『光に向かって100の花束』と私は、かれこれ10年来のお付き合いです。ふと悩んだときなど、本書を開いてパラパラとながめているうちに必ず、何かしら、その時の自分にぴったりの、感慨のある言葉と出会えるのです。
これは、いつも思うのですが不思議ですね。
「大切な忘れ物を届けに来ました」
この言葉は、本書のオビに書いてある、すてきなメッセージです。
「大切な忘れ物」というのは、小さい頃に親や学校の先生から教えられた、思いやりの心のことなのだと思います。
子どものころは叱ってくれる大人がいましたが、大人になると、叱ってくれる人というのは、身にしみて貴重な存在に変わります。
大人になった私は、基本的には自分で自分を叱り、励ましていかなければなりません。
痛い。心細い。なかなかうまくいきません。
転んでばっかり。
そんなときに出会ったのが、『光に向かって100の花束』でした。
私の思う、本書の良いところは、いつでも自分の好きなときに、大切なことをそっと教えてくれるところです。
本を開き、心を開きさえすれば、自分だけに、自分の至らないところをやさしく教えてくれます。

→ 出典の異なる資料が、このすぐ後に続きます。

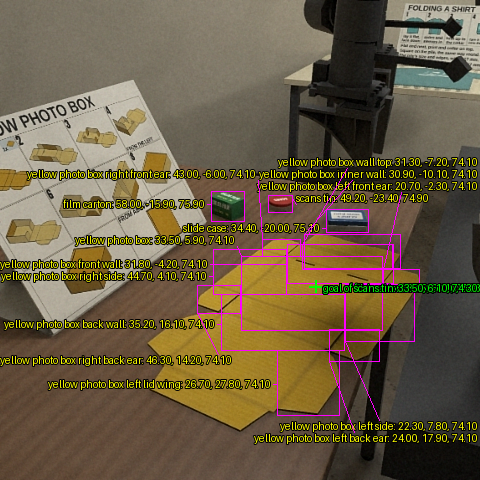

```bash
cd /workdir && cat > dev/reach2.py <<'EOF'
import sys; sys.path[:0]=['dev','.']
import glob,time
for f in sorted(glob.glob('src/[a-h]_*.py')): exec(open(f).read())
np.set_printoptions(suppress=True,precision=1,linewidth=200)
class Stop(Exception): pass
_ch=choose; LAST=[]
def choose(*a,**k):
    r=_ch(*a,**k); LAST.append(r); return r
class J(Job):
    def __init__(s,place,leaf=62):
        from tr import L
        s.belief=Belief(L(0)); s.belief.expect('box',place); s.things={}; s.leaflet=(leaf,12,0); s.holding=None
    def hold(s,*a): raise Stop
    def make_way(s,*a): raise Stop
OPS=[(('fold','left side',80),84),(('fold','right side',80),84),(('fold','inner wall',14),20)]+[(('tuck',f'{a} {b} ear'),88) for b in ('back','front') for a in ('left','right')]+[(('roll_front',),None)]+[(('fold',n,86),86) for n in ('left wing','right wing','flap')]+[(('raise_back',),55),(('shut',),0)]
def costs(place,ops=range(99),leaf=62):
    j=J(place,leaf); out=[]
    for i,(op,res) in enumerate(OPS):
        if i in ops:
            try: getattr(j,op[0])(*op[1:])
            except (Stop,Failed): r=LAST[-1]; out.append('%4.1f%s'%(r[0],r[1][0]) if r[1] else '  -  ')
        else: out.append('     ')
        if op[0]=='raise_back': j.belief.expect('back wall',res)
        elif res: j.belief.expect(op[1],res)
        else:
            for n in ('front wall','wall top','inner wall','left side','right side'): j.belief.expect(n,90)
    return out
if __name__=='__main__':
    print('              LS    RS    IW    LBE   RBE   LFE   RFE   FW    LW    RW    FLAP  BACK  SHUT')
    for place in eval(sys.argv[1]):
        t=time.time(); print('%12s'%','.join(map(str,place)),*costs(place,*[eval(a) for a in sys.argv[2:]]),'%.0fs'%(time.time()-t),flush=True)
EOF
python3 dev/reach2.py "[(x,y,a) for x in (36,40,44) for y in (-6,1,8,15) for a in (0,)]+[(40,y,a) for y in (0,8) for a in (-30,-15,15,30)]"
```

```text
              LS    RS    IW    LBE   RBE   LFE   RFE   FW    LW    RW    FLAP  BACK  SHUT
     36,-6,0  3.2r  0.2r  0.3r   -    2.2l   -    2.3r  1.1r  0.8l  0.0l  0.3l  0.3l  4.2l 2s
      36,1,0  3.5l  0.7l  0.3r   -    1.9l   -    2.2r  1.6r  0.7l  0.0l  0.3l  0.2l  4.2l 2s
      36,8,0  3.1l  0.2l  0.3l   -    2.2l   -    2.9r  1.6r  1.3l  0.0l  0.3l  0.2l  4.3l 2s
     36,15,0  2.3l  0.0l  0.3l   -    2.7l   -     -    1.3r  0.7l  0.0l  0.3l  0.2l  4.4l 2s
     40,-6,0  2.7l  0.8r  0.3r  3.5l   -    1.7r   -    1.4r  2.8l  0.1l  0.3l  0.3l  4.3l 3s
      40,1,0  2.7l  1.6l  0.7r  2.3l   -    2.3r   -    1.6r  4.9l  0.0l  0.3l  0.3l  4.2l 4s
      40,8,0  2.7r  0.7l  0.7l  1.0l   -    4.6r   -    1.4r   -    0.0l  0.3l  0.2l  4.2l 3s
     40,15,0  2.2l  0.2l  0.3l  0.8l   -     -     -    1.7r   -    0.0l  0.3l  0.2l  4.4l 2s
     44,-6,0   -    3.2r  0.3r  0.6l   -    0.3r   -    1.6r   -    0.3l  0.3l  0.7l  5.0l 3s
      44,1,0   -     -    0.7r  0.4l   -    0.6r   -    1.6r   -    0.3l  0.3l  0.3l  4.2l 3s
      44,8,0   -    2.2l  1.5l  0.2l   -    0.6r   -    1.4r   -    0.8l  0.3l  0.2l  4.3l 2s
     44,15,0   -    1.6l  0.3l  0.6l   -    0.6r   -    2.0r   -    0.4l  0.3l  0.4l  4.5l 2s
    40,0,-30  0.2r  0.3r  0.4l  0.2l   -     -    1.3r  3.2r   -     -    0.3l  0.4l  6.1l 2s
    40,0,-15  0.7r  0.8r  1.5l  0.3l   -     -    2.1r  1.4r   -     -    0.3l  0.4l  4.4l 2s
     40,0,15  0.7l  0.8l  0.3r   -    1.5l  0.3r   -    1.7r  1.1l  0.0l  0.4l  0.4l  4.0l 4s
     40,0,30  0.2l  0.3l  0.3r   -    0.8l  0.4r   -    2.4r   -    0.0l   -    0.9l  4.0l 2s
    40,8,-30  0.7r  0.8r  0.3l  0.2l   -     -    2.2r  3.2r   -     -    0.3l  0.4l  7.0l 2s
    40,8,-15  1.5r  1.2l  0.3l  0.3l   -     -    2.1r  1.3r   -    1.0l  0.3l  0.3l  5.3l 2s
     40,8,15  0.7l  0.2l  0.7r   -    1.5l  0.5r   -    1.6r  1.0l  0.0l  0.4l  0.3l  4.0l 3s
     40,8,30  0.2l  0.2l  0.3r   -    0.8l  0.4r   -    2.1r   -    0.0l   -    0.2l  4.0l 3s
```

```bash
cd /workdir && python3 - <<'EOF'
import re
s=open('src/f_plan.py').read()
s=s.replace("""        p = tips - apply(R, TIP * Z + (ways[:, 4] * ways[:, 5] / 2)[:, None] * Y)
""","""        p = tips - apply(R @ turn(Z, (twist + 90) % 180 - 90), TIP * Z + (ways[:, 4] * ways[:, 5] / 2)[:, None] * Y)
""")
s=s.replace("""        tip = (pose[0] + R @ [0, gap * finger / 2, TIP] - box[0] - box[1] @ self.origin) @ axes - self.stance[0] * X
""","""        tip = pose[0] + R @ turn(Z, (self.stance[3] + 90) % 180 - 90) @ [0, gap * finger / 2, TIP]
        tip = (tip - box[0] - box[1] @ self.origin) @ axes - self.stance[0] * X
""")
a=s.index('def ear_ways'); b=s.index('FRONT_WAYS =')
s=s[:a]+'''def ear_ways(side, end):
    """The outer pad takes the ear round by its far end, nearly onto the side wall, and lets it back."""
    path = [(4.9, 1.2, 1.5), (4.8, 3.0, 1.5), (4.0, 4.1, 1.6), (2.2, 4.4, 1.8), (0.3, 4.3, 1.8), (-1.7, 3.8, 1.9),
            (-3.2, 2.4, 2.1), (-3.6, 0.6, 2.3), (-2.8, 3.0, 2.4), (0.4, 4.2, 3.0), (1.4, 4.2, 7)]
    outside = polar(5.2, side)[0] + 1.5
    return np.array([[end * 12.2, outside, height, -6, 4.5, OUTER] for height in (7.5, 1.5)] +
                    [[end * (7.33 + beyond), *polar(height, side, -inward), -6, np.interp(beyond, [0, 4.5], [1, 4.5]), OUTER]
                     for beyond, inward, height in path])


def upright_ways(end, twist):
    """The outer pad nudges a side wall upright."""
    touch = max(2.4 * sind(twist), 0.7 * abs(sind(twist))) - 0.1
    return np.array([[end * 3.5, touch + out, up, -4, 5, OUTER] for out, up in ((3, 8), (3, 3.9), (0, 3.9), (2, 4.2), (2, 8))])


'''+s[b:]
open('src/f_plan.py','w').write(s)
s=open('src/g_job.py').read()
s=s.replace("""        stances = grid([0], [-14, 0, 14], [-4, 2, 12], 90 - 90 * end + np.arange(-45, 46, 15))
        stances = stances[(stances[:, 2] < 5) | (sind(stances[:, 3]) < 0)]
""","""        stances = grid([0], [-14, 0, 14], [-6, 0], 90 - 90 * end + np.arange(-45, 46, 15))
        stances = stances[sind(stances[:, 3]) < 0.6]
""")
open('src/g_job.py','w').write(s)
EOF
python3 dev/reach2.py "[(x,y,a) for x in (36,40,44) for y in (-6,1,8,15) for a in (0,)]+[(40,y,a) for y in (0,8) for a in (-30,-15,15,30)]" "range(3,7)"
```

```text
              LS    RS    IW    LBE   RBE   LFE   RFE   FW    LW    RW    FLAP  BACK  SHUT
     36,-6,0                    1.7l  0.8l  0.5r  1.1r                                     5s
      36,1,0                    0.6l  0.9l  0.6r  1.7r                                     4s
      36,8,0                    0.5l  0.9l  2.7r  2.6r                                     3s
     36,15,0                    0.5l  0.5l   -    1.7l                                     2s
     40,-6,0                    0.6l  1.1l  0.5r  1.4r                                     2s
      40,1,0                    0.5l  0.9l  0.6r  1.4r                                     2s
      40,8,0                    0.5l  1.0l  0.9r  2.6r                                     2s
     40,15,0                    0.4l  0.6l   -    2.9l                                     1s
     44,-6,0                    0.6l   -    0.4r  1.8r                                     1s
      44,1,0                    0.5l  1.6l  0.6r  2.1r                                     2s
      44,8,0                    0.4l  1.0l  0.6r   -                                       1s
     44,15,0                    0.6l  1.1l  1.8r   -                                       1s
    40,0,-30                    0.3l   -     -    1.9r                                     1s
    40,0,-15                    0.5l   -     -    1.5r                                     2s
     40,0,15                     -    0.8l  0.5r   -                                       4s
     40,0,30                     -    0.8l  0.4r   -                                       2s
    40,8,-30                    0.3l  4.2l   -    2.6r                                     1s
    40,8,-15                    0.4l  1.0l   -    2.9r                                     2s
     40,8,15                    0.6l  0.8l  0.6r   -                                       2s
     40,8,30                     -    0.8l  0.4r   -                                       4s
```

人間と違って、一度教わったことを忘れても、もう一度ページを開いて向き合えばちゃんと親切に教えてくれるのです。
「また忘れたの、ばかだなあ」なんて言いません。
安心して、何でも相談できる、親友のような心地よさが本書にはあります。
たとえ親友でも、聞きづらい事だってあります。
そんな聞きづらい事でも、本書は、いつ、どんなときでも、凛とした佇まいで、本当に大切なことを示してくれるのです。
すでに、手垢で真っ黒の、私の『光に向かって100の花束』です。
今のところはまだ未定ですが、もし、将来、子供や孫ができたとしたら、一緒に、大切に読み継いでいきたいと思っております。